1.       Commentary: “and laid them upon two of his servants” = Firstly, it is hard to believe that all the twos, i.e., “two talents, two changes, two servants, two mules” do not have significance; however, I know not what significance. Secondly, it is interesting to note that the soil of Israel intended by Naaman for a worship function is borne to Syria by two sterile mules, while the treasures of Syria intended by Naaman for religious sacrifice (to Elisha, a type of God) are borne to Israel by two fertile servants, who, not incidentally, were born again in type with “all his company” (2 Ki 5:15).
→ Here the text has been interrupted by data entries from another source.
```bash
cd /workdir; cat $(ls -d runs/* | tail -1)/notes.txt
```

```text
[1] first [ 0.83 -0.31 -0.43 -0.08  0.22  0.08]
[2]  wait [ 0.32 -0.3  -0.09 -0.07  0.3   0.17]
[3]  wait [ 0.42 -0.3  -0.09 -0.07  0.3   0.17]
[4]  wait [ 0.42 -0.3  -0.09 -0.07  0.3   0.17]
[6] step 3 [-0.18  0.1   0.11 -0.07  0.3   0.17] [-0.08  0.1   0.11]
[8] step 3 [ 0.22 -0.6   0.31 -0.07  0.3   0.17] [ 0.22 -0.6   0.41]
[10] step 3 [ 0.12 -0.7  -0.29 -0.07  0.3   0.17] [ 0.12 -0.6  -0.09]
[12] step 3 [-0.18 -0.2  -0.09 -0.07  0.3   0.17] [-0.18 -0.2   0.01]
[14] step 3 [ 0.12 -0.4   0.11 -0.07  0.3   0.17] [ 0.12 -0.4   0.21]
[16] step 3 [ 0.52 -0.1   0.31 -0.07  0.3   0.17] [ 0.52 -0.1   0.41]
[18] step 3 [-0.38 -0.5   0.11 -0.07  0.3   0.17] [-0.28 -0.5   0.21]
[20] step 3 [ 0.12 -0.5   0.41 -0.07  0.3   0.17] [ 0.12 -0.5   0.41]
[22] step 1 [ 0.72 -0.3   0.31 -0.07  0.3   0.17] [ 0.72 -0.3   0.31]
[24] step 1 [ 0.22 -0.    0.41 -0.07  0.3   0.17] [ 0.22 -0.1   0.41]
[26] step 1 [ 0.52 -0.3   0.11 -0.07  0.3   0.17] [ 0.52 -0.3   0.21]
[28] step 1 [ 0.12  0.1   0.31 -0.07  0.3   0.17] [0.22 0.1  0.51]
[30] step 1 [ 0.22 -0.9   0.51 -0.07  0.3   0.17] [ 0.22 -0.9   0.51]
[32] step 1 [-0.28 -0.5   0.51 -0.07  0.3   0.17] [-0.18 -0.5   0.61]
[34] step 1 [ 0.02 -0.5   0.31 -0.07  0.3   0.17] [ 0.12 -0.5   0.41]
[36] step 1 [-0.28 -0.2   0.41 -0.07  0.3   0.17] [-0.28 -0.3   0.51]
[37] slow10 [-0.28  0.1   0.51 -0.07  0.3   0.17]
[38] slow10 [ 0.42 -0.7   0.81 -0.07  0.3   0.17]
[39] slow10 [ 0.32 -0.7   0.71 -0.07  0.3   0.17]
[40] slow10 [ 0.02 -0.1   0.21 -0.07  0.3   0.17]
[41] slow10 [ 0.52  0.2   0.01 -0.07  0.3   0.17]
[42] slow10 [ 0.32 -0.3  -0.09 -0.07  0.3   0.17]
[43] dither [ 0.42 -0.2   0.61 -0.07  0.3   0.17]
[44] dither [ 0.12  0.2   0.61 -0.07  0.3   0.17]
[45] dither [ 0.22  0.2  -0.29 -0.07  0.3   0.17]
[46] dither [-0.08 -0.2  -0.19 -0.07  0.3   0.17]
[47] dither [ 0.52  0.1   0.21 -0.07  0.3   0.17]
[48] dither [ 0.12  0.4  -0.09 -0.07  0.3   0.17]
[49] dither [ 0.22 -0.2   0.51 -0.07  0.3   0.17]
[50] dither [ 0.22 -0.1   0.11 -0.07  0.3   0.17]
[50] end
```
(2 Ki 5:24-27)  And when he came to the tower [of Gehazi’s pride], he took them from their hand, and bestowed them in the house: and he let the men go [Gehazi had controlled these two godly born again men for his own illicit purposes; he had deceived them], and they departed. But he went in [proud of himself that he had accomplished his objective and become rich, although he had done so by deception, being a liar and a thief], and stood before his master [like Judas Iscariot who innocently supped with his master]. And Elisha said unto him, Whence comest thou, Gehazi? And he said, Thy servant went no whither [Gehazi’s second lie, and this directly to Elisha who is a type of God]. And he [Elisha] said unto him, Went not mine heart with thee, when the man turned again from his chariot to meet thee? [Herein Elisha manifests a gift of the Holy Spirit, “the word of knowledge” 1 Cor 12:8] Is it a time to receive money, and to receive garments, and oliveyards, and vineyards, and sheep, and oxen, and menservants, and maidservants? [a reference to when believing Christians shall receive all the goods of this world] The leprosy therefore of Naaman shall cleave unto thee, and unto thy seed for ever. And he went out from his presence a leper as white as snow [i.e., complete].

1.       tower = Heb: fortress: fort, strong hold /// to swell; fig. be elated: be lifted up.

2.       Commentary: “and they departed” = This was the risky segment of Gehazi’s scheme, for the two servants of Naaman might have been observed by others of Elisha’s company.

3.       Commentary: “for ever” One-dimensional: your sin hath damned you and your seed forever. Multi-dimensional: you were born a tare not written in the Lamb’s Book of Life from the foundation of the world and shall die a tare, and your children shall be tares after your kind.

4.       Commentary: Tares never become wheat, nor do wheat ever become tares.